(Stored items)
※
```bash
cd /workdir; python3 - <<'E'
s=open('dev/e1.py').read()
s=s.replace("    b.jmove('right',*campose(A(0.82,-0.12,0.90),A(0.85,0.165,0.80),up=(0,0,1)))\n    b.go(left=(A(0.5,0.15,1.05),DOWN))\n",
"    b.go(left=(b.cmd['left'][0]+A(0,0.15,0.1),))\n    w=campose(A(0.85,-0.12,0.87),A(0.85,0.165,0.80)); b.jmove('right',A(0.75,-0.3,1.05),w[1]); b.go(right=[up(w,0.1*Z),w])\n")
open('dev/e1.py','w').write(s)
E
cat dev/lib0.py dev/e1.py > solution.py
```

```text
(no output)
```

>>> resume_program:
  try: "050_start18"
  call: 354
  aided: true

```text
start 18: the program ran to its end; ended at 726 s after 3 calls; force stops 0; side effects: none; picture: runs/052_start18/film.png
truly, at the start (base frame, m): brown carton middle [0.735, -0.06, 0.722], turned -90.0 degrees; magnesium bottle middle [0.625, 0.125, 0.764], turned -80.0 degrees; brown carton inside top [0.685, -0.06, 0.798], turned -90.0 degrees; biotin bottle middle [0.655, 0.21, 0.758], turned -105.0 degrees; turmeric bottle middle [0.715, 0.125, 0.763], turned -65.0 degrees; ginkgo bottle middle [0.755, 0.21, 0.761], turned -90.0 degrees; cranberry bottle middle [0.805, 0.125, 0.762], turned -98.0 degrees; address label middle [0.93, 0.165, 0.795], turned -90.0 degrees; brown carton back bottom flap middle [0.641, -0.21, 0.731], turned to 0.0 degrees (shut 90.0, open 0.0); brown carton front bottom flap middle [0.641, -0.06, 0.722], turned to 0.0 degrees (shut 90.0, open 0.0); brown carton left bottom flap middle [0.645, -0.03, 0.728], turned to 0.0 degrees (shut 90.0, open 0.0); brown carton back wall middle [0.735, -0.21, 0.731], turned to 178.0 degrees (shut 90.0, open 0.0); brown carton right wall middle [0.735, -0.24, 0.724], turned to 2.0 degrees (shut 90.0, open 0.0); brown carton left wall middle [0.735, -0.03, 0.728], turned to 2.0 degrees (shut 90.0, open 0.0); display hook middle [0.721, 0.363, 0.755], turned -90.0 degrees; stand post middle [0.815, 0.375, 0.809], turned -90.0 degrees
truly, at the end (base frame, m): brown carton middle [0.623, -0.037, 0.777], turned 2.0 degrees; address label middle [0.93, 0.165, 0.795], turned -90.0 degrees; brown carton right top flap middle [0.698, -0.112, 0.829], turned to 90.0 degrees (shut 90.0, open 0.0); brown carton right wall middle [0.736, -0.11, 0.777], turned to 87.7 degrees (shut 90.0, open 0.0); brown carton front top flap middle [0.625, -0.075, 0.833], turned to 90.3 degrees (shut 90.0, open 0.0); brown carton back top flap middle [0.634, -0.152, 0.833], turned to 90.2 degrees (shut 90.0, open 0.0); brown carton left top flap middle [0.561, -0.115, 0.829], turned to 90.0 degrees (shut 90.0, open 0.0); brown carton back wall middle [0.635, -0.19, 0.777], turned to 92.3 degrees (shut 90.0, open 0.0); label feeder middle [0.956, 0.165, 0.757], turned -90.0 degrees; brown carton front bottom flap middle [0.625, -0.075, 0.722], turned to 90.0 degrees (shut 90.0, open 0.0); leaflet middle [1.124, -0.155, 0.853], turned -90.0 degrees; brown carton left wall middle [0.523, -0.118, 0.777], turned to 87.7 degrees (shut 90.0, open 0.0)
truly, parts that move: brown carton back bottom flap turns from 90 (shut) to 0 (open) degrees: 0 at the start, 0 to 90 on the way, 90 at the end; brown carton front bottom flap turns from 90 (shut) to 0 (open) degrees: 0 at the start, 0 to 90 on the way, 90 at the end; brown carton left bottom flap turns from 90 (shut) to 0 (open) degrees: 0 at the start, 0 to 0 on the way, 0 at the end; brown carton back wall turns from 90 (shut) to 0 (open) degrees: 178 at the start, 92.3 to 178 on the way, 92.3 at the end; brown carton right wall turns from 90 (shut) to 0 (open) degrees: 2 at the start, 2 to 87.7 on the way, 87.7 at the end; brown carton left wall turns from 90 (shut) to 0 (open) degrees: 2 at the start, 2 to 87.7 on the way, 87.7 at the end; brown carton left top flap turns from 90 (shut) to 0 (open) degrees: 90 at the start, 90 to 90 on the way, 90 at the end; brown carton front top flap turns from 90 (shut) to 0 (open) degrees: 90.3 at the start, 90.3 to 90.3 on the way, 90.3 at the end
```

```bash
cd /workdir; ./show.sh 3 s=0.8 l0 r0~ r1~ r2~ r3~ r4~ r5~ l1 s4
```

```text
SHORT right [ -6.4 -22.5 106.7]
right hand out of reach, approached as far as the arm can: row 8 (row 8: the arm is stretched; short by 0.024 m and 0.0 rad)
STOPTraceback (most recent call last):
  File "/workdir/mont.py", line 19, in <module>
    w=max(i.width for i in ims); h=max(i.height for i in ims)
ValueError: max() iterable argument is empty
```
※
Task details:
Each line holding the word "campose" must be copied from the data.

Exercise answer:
s=s.replace("    b.jmove('right',*campose(A(0.82,-0.12,0.90),A(0.85,0.165,0.80),up=(0,0,1)))\n    b.go(left=(A(0.5,0.15,1.05),DOWN))\n",
"    b.go(left=(b.cmd['left'][0]+A(0,0.15,0.1),))\n    w=campose(A(0.85,-0.12,0.87),A(0.85,0.165,0.80)); b.jmove('right',A(0.75,-0.3,1.05),w[1]); b.go(right=[up(w,0.1*Z),w])\n")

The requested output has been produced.